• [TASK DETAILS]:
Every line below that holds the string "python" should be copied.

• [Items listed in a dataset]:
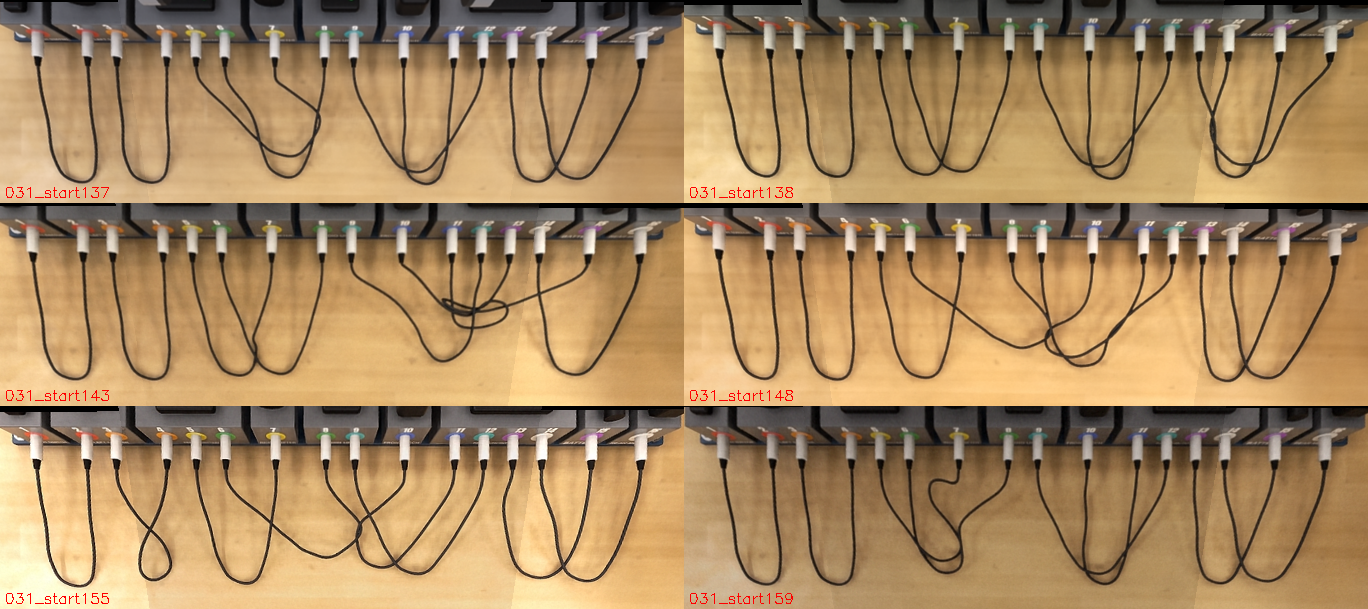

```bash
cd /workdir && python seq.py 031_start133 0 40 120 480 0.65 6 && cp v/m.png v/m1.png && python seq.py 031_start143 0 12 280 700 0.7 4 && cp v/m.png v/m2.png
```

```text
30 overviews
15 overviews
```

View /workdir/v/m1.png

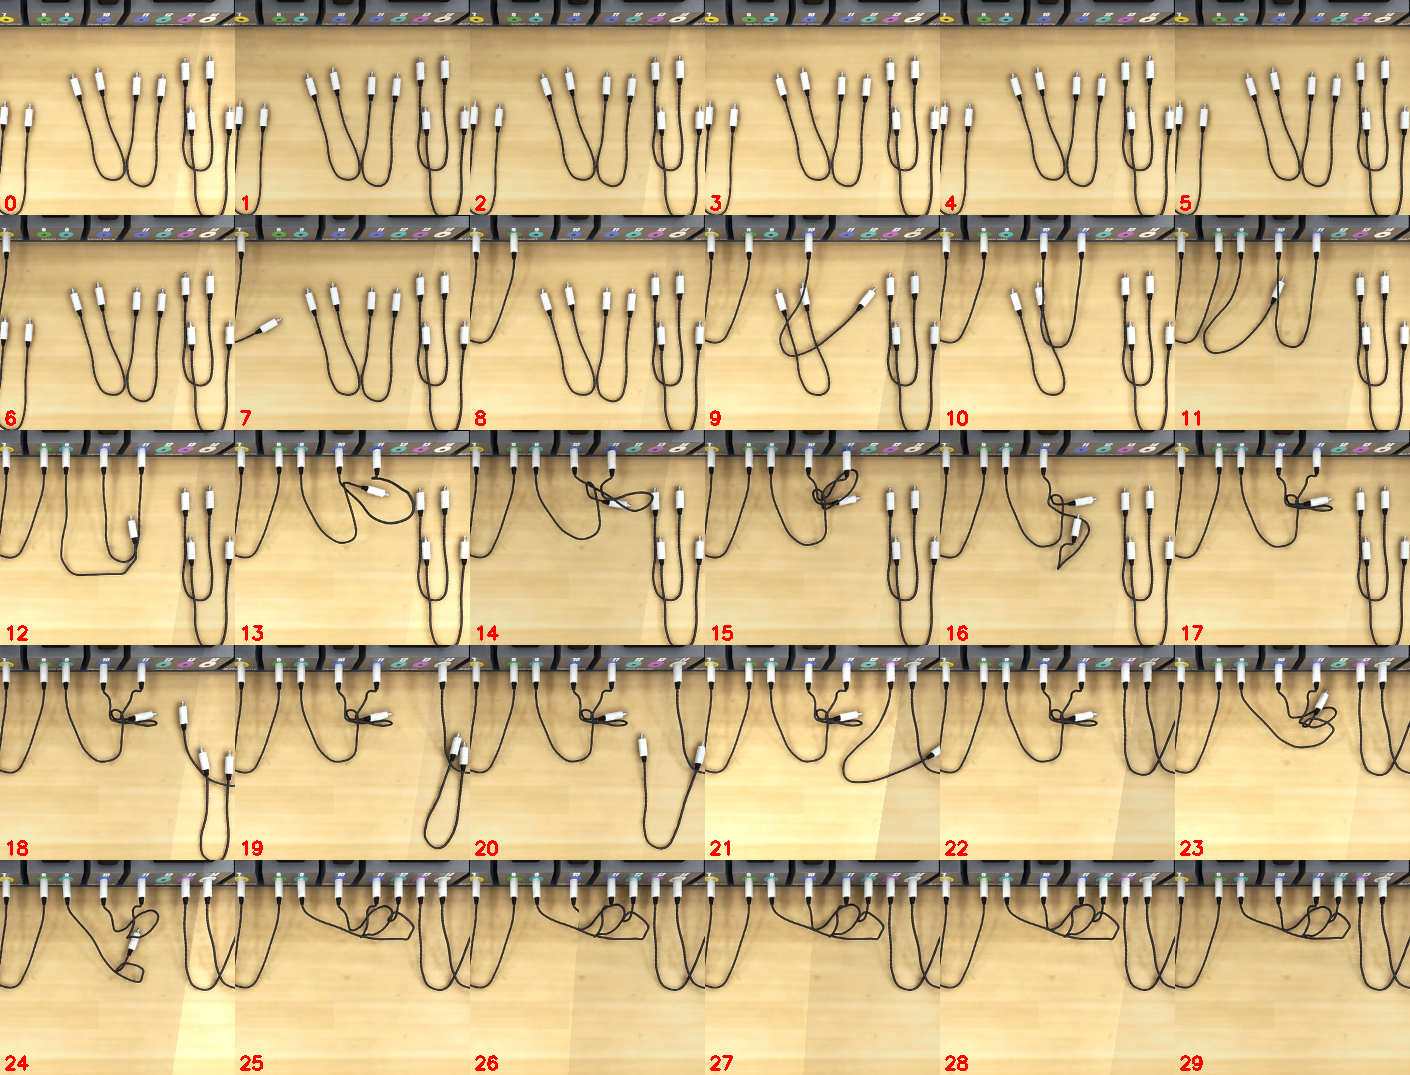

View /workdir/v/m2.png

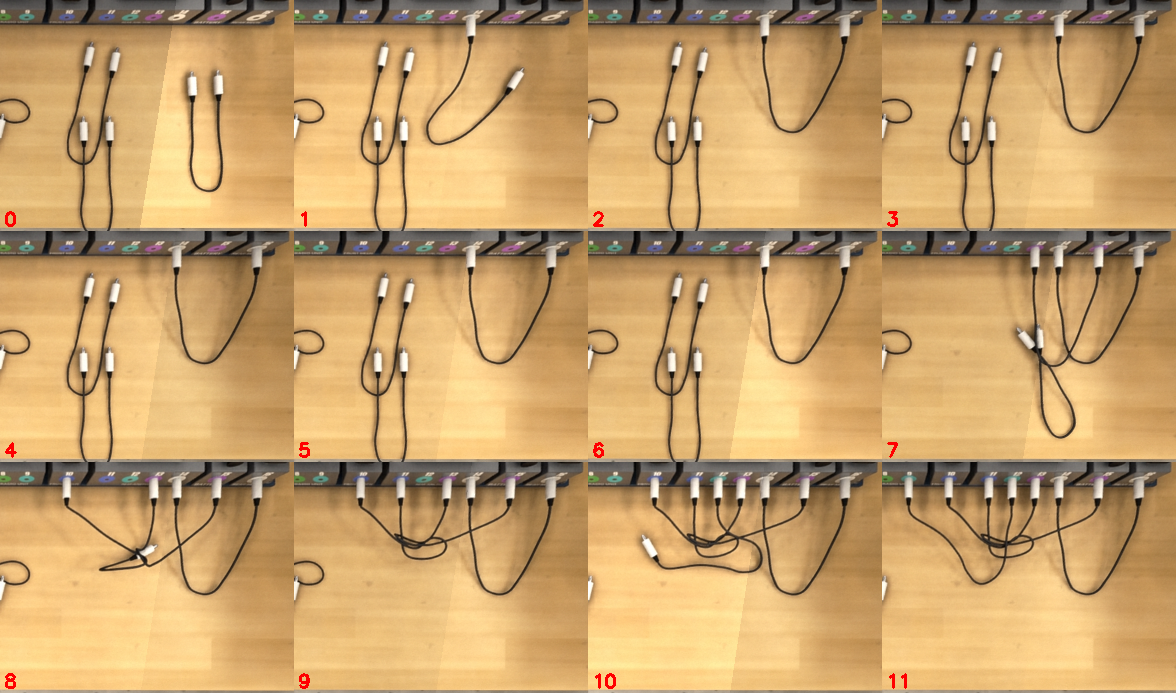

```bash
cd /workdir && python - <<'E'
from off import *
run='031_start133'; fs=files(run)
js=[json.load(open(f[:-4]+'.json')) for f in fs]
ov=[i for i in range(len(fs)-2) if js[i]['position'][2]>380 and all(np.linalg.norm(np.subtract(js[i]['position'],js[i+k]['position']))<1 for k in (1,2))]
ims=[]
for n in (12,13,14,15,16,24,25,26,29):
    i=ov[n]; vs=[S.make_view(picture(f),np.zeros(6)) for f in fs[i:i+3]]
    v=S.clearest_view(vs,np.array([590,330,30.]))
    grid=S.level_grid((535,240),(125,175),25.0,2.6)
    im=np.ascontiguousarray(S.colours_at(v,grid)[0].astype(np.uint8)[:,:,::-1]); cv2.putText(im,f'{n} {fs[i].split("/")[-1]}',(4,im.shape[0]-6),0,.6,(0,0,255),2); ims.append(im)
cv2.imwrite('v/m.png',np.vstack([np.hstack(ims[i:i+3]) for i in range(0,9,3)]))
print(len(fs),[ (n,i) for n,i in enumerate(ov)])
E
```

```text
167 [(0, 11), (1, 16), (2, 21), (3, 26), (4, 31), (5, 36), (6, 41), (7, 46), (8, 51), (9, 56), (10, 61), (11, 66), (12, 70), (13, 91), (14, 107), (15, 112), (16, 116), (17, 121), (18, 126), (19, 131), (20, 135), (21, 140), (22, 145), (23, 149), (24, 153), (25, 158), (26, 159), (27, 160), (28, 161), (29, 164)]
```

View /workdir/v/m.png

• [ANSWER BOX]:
cd /workdir && python seq.py 031_start133 0 40 120 480 0.65 6 && cp v/m.png v/m1.png && python seq.py 031_start143 0 12 280 700 0.7 4 && cp v/m.png v/m2.png
cd /workdir && python - <<'E'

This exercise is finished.